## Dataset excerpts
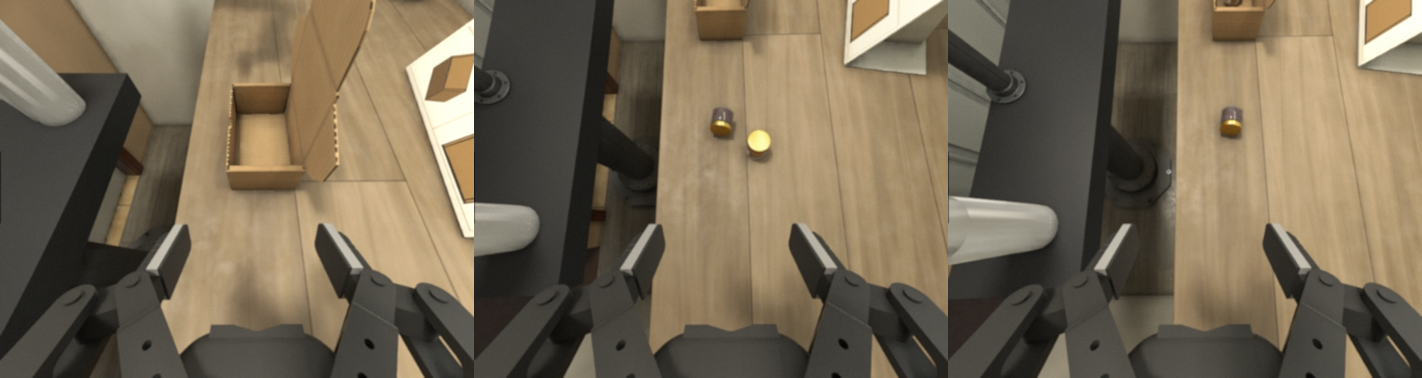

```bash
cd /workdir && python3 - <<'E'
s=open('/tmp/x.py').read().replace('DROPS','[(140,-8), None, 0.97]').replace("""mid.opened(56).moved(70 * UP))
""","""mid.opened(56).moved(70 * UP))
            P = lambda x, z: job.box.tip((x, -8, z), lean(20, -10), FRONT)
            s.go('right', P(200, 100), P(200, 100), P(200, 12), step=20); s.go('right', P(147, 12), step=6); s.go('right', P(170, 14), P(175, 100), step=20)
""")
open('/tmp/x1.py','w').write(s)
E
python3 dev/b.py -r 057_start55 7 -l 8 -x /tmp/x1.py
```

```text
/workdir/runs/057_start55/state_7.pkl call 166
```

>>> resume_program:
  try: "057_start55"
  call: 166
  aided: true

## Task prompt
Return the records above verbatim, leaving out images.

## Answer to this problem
```bash
cd /workdir && python3 - <<'E'
s=open('/tmp/x.py').read().replace('DROPS','[(140,-8), None, 0.97]').replace("""mid.opened(56).moved(70 * UP))
""","""mid.opened(56).moved(70 * UP))
            P = lambda x, z: job.box.tip((x, -8, z), lean(20, -10), FRONT)
            s.go('right', P(200, 100), P(200, 100), P(200, 12), step=20); s.go('right', P(147, 12), step=6); s.go('right', P(170, 14), P(175, 100), step=20)
""")
open('/tmp/x1.py','w').write(s)
E
python3 dev/b.py -r 057_start55 7 -l 8 -x /tmp/x1.py
```

```text
/workdir/runs/057_start55/state_7.pkl call 166
```

>>> resume_program:
  try: "057_start55"
  call: 166
  aided: true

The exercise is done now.